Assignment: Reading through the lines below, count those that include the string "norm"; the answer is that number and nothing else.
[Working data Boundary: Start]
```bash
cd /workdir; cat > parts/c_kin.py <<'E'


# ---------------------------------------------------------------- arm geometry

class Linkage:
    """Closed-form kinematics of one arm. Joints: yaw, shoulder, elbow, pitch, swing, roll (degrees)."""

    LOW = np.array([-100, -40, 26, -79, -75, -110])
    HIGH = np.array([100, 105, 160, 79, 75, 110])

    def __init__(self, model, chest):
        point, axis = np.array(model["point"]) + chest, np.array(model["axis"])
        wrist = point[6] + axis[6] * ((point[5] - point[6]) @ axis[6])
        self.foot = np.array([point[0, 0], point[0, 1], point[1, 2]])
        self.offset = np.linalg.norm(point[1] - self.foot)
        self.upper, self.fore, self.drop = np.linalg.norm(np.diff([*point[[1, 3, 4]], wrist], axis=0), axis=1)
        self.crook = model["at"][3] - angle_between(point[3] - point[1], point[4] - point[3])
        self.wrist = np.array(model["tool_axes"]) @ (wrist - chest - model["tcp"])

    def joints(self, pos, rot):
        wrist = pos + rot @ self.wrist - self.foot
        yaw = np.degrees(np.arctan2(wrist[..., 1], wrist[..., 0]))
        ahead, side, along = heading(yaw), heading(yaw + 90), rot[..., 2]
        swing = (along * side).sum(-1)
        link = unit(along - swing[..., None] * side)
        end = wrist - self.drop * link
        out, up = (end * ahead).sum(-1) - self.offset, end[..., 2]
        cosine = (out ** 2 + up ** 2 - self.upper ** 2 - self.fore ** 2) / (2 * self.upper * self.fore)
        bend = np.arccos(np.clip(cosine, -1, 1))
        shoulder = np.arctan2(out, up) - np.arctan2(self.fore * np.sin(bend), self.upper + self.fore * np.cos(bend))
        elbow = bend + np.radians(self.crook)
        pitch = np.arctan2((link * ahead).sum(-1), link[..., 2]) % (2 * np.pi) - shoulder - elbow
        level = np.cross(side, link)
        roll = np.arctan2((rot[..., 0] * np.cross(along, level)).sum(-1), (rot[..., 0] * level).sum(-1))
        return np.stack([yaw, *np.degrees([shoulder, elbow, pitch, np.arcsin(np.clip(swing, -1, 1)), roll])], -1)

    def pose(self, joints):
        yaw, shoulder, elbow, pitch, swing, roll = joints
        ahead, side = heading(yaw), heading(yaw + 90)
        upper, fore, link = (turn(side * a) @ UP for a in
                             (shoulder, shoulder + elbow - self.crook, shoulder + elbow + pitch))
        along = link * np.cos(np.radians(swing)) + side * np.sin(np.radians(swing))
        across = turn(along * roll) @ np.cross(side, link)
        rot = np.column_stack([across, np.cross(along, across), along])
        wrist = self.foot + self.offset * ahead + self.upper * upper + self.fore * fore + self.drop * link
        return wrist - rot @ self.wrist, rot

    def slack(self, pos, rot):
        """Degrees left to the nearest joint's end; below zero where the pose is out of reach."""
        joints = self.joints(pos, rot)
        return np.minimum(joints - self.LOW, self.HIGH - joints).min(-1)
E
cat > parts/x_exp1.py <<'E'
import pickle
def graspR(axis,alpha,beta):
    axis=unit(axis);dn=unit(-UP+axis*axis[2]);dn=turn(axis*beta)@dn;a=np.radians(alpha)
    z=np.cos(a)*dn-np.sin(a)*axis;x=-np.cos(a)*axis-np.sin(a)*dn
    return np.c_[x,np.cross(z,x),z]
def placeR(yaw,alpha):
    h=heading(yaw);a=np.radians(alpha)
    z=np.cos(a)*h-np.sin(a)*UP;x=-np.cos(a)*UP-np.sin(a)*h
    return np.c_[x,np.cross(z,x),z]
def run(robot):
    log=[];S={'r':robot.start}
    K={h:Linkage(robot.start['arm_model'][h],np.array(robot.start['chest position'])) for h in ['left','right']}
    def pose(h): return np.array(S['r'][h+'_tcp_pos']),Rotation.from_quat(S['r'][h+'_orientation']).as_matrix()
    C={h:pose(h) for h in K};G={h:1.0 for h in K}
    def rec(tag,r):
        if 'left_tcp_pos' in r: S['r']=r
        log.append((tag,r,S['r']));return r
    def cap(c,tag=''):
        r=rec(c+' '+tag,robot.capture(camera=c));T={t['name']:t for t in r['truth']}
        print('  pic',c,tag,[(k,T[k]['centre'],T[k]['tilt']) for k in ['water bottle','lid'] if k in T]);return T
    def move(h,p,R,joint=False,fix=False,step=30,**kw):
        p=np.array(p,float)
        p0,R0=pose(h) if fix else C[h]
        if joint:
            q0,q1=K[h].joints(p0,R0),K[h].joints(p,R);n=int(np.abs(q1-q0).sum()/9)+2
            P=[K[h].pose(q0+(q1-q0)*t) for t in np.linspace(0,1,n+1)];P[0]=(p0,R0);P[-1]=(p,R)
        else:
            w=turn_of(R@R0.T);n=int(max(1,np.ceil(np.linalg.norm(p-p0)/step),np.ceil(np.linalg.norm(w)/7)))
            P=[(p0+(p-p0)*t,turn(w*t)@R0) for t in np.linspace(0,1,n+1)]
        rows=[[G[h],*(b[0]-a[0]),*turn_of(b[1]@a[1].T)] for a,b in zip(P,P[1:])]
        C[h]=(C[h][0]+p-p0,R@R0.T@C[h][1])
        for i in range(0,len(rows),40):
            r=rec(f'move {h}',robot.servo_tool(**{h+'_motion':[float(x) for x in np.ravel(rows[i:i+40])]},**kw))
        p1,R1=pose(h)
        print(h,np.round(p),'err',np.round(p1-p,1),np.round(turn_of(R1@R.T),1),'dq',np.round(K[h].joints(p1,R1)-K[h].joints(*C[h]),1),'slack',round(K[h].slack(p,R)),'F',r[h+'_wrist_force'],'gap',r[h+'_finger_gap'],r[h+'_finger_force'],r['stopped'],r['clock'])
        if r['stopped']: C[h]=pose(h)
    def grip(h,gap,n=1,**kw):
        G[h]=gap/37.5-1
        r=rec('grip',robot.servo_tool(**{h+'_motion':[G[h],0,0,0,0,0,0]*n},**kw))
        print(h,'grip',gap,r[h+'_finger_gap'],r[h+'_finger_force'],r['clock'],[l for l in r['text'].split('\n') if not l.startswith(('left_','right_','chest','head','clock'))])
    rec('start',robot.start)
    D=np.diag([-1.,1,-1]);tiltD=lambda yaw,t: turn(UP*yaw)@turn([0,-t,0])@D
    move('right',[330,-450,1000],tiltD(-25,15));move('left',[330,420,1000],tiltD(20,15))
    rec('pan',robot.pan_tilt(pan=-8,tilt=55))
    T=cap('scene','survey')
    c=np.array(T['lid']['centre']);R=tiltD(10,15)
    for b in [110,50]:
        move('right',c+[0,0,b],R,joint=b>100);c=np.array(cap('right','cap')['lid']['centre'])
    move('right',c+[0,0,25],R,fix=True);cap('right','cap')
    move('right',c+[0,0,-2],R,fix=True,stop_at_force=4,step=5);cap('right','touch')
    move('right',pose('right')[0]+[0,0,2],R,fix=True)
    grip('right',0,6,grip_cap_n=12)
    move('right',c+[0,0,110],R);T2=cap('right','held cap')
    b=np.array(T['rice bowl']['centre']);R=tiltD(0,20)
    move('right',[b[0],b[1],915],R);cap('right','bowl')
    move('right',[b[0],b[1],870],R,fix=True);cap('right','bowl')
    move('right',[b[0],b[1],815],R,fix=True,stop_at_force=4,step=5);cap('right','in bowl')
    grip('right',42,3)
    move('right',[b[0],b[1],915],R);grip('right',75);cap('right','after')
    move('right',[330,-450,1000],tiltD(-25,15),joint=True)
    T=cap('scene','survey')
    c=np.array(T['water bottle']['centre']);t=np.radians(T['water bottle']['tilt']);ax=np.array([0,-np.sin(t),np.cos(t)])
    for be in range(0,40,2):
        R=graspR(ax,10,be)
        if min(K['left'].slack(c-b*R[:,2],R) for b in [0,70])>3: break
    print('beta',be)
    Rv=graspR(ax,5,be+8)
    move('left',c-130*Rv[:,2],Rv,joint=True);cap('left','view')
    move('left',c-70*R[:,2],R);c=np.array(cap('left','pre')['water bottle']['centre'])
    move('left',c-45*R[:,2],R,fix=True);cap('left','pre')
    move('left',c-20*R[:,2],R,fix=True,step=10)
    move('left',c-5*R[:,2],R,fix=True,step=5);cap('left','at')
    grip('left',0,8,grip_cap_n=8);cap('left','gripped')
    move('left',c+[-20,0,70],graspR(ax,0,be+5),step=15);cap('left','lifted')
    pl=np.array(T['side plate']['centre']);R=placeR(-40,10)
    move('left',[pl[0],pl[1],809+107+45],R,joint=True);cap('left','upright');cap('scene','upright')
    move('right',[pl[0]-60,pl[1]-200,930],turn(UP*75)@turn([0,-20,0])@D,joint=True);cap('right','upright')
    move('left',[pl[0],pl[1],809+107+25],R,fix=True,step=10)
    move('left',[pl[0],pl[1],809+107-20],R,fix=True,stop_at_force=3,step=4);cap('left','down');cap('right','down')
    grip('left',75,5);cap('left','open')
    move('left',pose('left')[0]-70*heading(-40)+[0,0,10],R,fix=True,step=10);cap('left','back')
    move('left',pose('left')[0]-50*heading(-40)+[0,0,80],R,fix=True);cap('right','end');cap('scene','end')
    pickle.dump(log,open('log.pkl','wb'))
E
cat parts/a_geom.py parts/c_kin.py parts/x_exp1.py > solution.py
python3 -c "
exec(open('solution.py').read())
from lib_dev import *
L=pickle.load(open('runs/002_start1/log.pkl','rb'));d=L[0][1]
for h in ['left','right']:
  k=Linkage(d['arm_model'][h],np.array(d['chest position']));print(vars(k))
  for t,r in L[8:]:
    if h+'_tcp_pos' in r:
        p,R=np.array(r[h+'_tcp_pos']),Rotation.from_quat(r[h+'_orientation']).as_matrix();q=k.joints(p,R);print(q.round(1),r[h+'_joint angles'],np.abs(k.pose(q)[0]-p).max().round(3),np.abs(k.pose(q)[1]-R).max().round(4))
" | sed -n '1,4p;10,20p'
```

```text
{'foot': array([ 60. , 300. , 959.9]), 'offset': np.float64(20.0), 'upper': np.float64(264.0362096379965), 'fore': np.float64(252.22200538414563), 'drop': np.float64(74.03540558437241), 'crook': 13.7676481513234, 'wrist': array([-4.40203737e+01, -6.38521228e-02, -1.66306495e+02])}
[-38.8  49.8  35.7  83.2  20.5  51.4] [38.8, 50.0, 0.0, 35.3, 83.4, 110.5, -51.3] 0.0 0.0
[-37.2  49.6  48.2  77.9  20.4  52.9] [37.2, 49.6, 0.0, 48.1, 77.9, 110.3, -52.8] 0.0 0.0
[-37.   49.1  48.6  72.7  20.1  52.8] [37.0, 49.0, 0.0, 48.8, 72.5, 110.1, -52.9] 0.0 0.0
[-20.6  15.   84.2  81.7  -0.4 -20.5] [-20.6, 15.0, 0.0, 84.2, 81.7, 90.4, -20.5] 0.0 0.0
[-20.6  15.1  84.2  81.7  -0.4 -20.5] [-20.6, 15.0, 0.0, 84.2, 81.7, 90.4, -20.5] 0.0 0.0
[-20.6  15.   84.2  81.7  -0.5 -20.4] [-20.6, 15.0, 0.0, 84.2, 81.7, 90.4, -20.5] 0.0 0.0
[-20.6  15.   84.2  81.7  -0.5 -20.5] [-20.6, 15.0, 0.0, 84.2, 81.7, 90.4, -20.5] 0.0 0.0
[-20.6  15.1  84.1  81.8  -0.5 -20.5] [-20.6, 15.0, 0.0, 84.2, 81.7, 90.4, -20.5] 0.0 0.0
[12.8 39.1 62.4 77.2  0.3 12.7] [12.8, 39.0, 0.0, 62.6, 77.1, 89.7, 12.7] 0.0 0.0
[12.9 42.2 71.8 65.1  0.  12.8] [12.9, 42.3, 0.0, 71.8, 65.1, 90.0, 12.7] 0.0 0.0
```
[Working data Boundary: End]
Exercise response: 3